Nine ways to make bad business decisions

A woman I love made a bad business decision several years back. She had a thriving online business practice. When her online popularity increased, a TV network approached her to star in a show. She was head over heels. A year later she was completely broke, utterly depressed and unable to take care of her kids.

Another entrepreneur I read about believed in his business and was determined to make it work at any cost. He had a great idea. Everyone around him told him the same. He didn’t want investors, so he took out a big loan to fund his dream. When his business collapsed, he had to move his family with kids to an unsafe neighborhood to be able to afford rent. He felt miserable and years later he’s still paying back that huge loan.

Both of these people made bad business decisions. I’ve made bad decisions too and perhaps so have you.

The first entrepreneur abandoned the most profitable part of her business when she got her big network gig. She didn’t maintain her email list and her online business, focusing purely on her TV dream. When the TV dream fell through, she had nothing to fall back on.

The second entrepreneur underestimated the importance of execution in growing a business. His idea was so good that he was convinced it will work. But nowadays ideas are just a starting point. It’s execution that determines success.

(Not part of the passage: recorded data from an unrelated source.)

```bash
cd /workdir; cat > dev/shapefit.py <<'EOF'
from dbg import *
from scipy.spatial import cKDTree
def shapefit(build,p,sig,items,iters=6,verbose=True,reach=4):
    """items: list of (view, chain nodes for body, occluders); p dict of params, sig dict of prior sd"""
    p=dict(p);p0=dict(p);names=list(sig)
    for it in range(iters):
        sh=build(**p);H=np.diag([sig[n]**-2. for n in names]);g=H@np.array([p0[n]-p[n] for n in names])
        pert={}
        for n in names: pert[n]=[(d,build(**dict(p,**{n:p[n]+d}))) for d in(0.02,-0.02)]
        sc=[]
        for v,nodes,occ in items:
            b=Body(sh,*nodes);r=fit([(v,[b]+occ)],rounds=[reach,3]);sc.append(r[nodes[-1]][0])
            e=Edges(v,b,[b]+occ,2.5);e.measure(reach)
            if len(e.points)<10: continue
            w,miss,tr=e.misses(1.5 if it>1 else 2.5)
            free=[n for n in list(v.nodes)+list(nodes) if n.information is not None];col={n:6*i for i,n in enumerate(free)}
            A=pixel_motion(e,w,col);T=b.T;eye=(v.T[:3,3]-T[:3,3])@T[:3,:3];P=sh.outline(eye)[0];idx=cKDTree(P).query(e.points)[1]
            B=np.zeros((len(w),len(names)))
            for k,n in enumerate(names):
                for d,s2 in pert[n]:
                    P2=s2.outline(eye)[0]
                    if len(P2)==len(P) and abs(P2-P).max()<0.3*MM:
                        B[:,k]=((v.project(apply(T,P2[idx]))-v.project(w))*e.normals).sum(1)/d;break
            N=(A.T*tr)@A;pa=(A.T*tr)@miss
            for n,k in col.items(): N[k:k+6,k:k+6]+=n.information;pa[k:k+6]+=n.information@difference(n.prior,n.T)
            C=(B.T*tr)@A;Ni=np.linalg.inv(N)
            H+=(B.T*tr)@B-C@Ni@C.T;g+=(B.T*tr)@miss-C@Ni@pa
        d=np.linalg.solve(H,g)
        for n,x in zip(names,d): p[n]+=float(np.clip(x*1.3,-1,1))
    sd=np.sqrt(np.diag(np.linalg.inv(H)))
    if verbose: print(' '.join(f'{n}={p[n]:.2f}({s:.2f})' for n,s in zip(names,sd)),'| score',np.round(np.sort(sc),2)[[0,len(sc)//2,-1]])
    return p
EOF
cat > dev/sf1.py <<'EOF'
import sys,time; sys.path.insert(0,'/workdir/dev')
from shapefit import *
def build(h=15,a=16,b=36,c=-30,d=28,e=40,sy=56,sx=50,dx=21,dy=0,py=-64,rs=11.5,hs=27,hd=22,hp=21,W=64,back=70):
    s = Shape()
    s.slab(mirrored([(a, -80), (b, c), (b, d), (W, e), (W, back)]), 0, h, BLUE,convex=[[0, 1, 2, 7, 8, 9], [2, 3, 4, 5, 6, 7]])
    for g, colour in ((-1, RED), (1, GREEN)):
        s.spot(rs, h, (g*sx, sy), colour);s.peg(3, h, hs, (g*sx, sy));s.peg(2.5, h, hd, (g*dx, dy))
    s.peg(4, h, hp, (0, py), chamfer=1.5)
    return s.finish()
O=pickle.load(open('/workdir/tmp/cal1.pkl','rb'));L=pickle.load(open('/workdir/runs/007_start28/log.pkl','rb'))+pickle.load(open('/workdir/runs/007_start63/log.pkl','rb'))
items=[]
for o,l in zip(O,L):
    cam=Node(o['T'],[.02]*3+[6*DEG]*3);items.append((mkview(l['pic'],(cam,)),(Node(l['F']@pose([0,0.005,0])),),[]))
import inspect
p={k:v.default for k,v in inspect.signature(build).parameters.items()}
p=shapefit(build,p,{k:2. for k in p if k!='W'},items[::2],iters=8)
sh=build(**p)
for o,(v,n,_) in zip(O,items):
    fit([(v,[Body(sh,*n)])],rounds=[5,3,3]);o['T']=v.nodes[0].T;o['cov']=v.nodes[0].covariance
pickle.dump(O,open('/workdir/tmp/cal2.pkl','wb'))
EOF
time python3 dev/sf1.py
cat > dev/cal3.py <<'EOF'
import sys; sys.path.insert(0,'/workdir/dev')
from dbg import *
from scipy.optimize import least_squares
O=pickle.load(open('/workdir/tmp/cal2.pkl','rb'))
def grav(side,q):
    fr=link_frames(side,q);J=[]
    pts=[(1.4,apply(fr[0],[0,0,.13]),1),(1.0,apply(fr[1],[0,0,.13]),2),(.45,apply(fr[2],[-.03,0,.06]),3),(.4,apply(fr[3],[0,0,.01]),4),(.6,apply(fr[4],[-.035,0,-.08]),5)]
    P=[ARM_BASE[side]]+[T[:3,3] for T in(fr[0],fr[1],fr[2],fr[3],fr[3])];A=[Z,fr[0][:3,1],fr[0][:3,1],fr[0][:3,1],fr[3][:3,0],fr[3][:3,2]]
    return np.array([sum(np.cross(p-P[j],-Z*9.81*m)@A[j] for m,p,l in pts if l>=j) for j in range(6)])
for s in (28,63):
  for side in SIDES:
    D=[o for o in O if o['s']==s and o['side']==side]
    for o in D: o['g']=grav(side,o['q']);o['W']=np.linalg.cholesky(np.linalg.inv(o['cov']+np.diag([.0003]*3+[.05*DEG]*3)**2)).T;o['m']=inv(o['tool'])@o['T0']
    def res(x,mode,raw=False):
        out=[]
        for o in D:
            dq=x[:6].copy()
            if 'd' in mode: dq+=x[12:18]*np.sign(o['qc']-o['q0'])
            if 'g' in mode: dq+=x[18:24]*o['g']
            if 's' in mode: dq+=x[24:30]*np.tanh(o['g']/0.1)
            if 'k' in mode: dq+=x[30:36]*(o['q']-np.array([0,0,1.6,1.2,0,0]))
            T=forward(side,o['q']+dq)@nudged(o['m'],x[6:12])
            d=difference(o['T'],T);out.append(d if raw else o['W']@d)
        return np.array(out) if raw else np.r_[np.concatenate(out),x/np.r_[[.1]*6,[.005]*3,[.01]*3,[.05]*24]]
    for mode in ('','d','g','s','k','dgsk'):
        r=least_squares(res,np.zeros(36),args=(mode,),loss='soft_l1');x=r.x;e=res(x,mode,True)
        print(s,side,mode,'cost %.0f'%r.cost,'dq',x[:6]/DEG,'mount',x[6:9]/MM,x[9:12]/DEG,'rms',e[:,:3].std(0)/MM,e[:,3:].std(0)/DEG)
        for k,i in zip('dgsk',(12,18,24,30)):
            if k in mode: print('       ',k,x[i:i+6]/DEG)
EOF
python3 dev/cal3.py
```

Both of these entrepreneurs are doing great today. They’ve learned from their experience and they now live fulfilling and successful lives. They didn’t die of heartbreak. In fact, from what I’ve seen, they became stronger and wiser.

But I sincerely wish you’ll never make a decision so bad that you’ll end up in depression or bankruptcy, or whatever feels like a dire outcome to you. They say mistakes are good because we learn from them. But I hope you can get to the same place of fulfillment and success without making any bad business decisions for yourself.

I can’t tell you what to do with your business. Only you can make these calls. But I can tell you some of the common pitfalls that cause big heartbreak in business:

1)   Not staying grounded in timeless, basic business principles, particularly marketing ones

Everybody wants their marketing to be “out of the box.” There's nothing wrong with that, but don’t forget about concepts that have been proven again and again - and that work, like:

  • Building and keeping a direct marketing customer list
  • Creating a strong offer
  • Giving people a good call to action
  • Creating marketing that breeds repeat buyers, not one time scavengers
  • Building a relationship with your list
  • Building a brand

2)   Not doing the right math before saying “yes”

Your heart is pounding and you feel so excited about this new business opportunity. You feel like it’s the right choice. To validate it, you make some quick assumptions on a napkin. You’re in for the long ride.

Then, 6 months later you’re hit with the harsh reality of (un)foreseen costs, churn and other outcomes that didn’t fit on that small napkin. All because you didn’t patiently consider realistic scenarios while doing your math.

Yes, I believe you should always listen to your heart. Do let your heart guide you. But after your heart has spoken, you'll want to open up excel or take out your calculator, and determine the best and easiest path to make your desire a reality. Your heart will thank you later.

3)   Not understanding what you’re selling

Are you selling a book or a better life? Are you selling a shirt or a lifestyle that elevates women and makes them feel strong and beautiful? Are you selling an app or a more productive life? Are you selling a toy or accelerated intelligence?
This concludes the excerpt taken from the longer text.